お手数ですが、まずはブログ内をご検索ください。

さて検査。

 

細胞の検査でなにかしら異常が出たり、

異常が出なくても担当医の女の勘がアラームを出したりすれば

次は何かしら、別の検査に進む。

 

大体は組織診に進むんじゃないかなあと思う。

組織診は多少の痛みを伴うので、

ここで骨盤MRIを挟むこともあります。

まあ結局直接顕微鏡で見てみるのが最強の検査なので

そちらにせっせと誘導しますけども。卑怯

 

細胞と組織って何よ?というあなたのために解説すると

例えば一つの会社をブラックなのかホワイトなのか判断する、

というのを考えてみてほしい。

 

最初は会社の人間一人一人に声をかけて

出口調査をするんじゃなかろうか。

これが細胞診です。

ただ、人も細胞も嘘をつく。
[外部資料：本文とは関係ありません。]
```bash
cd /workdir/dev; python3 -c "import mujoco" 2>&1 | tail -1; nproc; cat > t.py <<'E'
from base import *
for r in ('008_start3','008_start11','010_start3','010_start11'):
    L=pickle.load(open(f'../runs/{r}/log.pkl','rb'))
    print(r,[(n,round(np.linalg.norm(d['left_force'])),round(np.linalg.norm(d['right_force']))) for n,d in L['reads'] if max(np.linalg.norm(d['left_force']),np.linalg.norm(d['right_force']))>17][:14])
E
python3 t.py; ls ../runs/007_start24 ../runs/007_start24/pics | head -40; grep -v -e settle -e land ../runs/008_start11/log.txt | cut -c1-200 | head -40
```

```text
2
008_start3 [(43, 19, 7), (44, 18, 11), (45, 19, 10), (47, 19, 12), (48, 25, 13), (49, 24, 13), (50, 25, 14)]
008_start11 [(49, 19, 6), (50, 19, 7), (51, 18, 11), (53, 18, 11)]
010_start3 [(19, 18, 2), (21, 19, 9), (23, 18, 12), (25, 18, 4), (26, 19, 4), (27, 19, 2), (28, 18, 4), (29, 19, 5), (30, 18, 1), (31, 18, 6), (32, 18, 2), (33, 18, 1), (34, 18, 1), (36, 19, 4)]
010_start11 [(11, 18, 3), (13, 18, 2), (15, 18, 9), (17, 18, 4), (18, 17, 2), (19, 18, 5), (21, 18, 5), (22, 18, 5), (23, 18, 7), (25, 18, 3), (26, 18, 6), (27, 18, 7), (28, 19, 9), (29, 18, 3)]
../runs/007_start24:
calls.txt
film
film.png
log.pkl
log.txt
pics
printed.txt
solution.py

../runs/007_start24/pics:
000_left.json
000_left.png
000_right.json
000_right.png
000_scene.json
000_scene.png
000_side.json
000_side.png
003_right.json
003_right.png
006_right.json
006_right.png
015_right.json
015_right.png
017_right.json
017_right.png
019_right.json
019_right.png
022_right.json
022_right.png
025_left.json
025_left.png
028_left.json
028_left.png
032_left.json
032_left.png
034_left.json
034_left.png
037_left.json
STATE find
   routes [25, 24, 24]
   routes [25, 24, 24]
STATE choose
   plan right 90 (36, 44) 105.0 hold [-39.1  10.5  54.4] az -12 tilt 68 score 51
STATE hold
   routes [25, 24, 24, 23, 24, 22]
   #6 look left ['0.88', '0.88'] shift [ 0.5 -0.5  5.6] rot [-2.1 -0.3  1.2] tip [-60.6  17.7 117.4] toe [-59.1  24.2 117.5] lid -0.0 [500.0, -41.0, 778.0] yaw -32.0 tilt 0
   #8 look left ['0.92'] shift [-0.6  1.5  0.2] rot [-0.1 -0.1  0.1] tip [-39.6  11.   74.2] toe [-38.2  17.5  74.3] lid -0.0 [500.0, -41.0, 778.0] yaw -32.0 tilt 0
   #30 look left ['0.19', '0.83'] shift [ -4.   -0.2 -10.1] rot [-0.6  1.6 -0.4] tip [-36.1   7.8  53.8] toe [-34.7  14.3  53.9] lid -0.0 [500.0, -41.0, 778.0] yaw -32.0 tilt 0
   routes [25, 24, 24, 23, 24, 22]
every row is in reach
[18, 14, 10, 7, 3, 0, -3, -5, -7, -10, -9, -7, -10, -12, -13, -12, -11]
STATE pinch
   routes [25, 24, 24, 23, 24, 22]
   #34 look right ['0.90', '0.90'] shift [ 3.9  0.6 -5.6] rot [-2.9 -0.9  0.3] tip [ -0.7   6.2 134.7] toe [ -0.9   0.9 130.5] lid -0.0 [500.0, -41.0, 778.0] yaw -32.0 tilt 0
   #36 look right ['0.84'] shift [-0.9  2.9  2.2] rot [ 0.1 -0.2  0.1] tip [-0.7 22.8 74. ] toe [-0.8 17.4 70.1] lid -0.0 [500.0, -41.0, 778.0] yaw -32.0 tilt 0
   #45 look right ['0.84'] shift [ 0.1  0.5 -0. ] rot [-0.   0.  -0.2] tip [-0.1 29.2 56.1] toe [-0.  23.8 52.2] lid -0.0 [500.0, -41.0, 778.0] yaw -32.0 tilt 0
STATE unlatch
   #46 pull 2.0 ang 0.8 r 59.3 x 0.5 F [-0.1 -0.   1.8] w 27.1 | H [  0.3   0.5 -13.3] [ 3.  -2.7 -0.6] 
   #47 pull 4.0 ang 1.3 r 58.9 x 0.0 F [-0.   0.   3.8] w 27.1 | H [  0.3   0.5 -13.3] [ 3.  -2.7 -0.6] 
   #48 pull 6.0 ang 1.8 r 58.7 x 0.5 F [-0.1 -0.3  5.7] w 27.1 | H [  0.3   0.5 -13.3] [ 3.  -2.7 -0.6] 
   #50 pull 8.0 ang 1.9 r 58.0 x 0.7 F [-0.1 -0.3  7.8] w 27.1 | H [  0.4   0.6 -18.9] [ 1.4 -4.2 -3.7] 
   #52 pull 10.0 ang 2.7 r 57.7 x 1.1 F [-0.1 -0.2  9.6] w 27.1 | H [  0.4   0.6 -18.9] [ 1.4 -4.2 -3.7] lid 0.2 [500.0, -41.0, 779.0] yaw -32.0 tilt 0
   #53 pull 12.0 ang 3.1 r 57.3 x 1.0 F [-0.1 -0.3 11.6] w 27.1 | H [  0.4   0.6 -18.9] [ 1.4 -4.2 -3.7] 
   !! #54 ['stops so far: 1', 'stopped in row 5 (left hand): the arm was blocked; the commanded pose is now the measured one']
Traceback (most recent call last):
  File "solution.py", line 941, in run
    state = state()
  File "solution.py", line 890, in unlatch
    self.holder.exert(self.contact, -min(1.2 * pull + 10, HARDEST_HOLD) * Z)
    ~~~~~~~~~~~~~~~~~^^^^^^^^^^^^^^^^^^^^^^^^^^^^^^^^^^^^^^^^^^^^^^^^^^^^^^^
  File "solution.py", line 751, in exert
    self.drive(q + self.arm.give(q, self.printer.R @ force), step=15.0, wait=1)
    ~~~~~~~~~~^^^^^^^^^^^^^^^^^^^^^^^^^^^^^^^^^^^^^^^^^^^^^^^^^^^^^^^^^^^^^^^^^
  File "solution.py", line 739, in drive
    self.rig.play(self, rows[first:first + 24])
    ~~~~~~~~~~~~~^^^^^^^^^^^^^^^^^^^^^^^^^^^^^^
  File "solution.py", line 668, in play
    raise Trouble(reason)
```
特に女は嘘をつく。

ブラックなのにホワイトと言う人もいれば、

逆にホワイトなのにブラックと言う人もいるでしょう。

会社から出てくる人間が、口をそろえて全員ホワイトで助かってます~

もしくはまっくろくろすけです、

と言えば多少の信ぴょう性はあるが、

2~3人、ひそひそと実は・・・てなると、次の段階に行かねばなりません。

今度は部署ごと引っ張ってくる。こちらが組織診に相当します。

 

組織の検査は

外来でそのままできちゃう内膜組織診と

入院が必要な(少なくとも私とこでは)子宮内膜全面掻把術とに分かれます。

内膜組織診、外来で痛みと羞恥のためひゃあひゃあ言われちゃうのと、

子宮体がんの診断は難しくて

結局「もっと組織が必要」とかなることも多いため

すっ飛ばして子宮内膜全面掻把術をご案内しがち。

 

子宮内膜全面掻把術は文字通り、子宮の内膜をできるだけ全部かき集めるもの。

検査の意味合いが強いのですが、基本的には流産の手術と一緒で

子宮の中に鉗子を入れて中身をかき出す手技のため痛みが強いのです。

よってある程度の麻酔が必要で、

うちの病院では全身麻酔をしています。術中患者さんが動くと危ないし。

最近は、手動真空吸引管なる(MVA)便利な道具も開発されて

荒っぽく金属のおさじをがさがさ突っ込まなくても

すっぽんと内膜全部を吸ってくれる優れものが出てきたため

もっぱらこれが大活躍しています。

一度、あんまり痛くないんじゃないか、と

入院を渋る患者さんと相談して外来でこのMVAをしてみたことがあるんですが

いやいやどうしてやっぱり痛かったそうですよ、皆さん・・・

その患者さんは「入院にならなくてよかったー」とか言っていましたけど笑

これにこりたワタクシ、必ず入院でご案内しています。

あしからず。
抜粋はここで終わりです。